We stood before her as she lounged in her chambers, in her bramble chair overgrown with flowering vines. One fae brushed her hair; another knelt at her feet, tending to her toes. Her heel rested on a velvet pillow, her body draped like something half-feral, half-idle. Calculated boredom.

But I couldn’t stop staring at her cheek.

A smattering of blood ran from her hairline to the apple of her cheekbone. Bright-red, arterial, like she’d slit the throat of an animal a moment before we’d stepped in. Like she might touch it and lick it away.

“A shame,” she said of the slain fae in the Eldermaze. “But it was the spiritstag’s will. The trials are designed to cull the unworthy.”

Does she believe that?

It sounded like the pronouncements I’d heard growing up, whenever a man on the wall team slipped and cracked his skull open.Arxius’s will, they’d say—words I’d hated since I was old enough to understand what a lie felt like. What if it wasn’t the will of a god, but just a bad harness or an overworked crew? We never got to ask, because once Arxius’s fucking will got involved, everyone stopped caring.

But this scene before me? It felt the same. Like a show.

It felt like Rhiannon trying to tell us something about who she was, or who she wanted to be.

Rhiannon reclined on her throne like a god herself, fingers curled against her blood-smattered cheek as she looked between Dorian and me. A god, because?—

She has no advisors. Only servants.

She doesn’t trust. She only trusts in herself.

Sister-killer. A queen alone.

These truths came to me as my eyes flicked down to the handmaid at her feet. At some point, this queen had relegated everyone around her to servitude. To toe-washing and hair-brushing and nipple-sucking.

That was her mistake. Everyone needed people they could trust.

“No doubt you’ve received much attention during your time back,” Rhiannon said. “I need not remind you that discussing the trials with anyone else is forbidden.”

Beside me, Dorian inclined his head. The blackness in his veins had faded, though not fully. “Of course, my queen.”

Her gaze slid to me and waited.

She wants obedience.

I kept my jaw still. “Yes. I understand.”

She clocked my resistance. Her expression didn’t change, but something hardened in the green of her eyes, gemstone turning to weapon.

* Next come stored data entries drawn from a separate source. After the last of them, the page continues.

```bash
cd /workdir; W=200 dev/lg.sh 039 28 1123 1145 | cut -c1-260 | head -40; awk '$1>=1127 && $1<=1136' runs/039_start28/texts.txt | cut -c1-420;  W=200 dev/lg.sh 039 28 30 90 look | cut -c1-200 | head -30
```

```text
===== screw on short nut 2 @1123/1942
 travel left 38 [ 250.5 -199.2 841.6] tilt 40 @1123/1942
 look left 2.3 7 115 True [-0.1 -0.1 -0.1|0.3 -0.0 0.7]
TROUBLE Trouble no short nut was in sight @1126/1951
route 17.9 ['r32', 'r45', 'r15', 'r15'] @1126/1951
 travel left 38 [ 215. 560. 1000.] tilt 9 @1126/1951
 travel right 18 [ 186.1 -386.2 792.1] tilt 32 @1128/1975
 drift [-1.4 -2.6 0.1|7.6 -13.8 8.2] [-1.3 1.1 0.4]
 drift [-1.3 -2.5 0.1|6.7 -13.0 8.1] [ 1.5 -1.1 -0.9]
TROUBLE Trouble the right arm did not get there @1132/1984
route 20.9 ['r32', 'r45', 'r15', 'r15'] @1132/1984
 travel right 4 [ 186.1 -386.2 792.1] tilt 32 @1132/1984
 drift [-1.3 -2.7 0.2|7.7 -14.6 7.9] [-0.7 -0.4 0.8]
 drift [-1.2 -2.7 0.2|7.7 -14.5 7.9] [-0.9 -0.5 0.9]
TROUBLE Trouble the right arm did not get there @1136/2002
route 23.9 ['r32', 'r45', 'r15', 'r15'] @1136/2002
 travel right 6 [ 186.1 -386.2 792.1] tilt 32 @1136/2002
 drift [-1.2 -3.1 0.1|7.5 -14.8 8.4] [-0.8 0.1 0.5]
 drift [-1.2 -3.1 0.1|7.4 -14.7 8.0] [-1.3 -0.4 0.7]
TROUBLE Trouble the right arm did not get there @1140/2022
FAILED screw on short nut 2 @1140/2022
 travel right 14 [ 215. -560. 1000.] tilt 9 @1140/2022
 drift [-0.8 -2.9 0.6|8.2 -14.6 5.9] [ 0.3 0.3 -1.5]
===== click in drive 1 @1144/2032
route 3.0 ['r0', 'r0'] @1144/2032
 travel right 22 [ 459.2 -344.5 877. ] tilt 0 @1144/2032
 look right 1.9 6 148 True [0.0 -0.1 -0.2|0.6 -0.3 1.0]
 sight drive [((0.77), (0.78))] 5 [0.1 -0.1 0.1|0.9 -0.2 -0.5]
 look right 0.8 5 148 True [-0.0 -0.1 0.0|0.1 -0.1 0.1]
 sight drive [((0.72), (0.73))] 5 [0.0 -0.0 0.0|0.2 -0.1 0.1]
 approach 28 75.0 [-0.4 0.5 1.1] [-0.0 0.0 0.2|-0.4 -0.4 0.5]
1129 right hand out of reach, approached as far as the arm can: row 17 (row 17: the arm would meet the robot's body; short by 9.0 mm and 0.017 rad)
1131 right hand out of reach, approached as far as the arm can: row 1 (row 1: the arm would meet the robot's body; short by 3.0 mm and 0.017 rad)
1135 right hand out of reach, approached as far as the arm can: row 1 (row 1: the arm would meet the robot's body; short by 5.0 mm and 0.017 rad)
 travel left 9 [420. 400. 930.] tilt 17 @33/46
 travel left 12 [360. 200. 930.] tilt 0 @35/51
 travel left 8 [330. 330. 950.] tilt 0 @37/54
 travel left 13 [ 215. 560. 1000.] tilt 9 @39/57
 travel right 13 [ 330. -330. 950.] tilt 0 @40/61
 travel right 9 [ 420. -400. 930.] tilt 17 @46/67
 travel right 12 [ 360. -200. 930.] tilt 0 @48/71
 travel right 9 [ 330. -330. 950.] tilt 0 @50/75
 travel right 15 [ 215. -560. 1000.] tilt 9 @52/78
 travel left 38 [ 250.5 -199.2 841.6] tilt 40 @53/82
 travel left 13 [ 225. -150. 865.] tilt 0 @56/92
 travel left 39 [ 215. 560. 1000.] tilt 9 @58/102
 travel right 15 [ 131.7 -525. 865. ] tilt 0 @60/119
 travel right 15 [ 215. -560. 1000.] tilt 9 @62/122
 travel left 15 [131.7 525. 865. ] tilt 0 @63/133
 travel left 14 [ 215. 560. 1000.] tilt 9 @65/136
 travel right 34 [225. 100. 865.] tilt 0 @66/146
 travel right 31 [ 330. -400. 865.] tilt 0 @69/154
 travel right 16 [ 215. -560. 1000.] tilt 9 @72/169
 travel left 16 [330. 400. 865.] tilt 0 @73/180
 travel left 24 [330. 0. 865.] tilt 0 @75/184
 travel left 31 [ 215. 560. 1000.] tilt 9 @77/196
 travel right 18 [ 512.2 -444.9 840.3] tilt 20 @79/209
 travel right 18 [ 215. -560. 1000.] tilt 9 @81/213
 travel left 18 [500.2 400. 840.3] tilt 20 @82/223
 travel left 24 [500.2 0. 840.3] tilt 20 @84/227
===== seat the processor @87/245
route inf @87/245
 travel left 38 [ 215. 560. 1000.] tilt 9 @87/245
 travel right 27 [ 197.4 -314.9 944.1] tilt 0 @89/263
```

She dipped her fingers into a shallow bowl of water beside her and said, almost idly, “I do find it a wonder that the two of you escaped in such a short time. Obviously, magic was involved.” Her gaze drifted up Dorian’s arms to his throat, to his face. “A great deal of it.”

“We did what we had to,” Dorian said.

“And what,” Rhiannon said, her voice silk, “was the human’s participation?”

She was asking how heavy I’d been to carry. How onerous it had been to pull me through the maze to safety. And she wasn’t even asking me directly. We’d survived, which no one had expected. And now Dorian would either fling dung on me or give me that uncomfortable acknowledgment he’d offered while bedbound.

“She was fine,” Dorian said.

That was the only answer I hadn’t expected.

Rhiannon’s eyebrows rose. “Fine?”

“She followed my lead when necessary. She ran well when she had to.”

I eyed Dorian in profile.He’s close-lipped.There was none of the acknowledgment, the awe I’d heard in his voice that day when I came to his bedside. Why, I didn’t know. But in the short time I’d known him, I had observed one thing for certain: he never spoke freely in front of Rhiannon. He treated her like a sculpture one should never touch.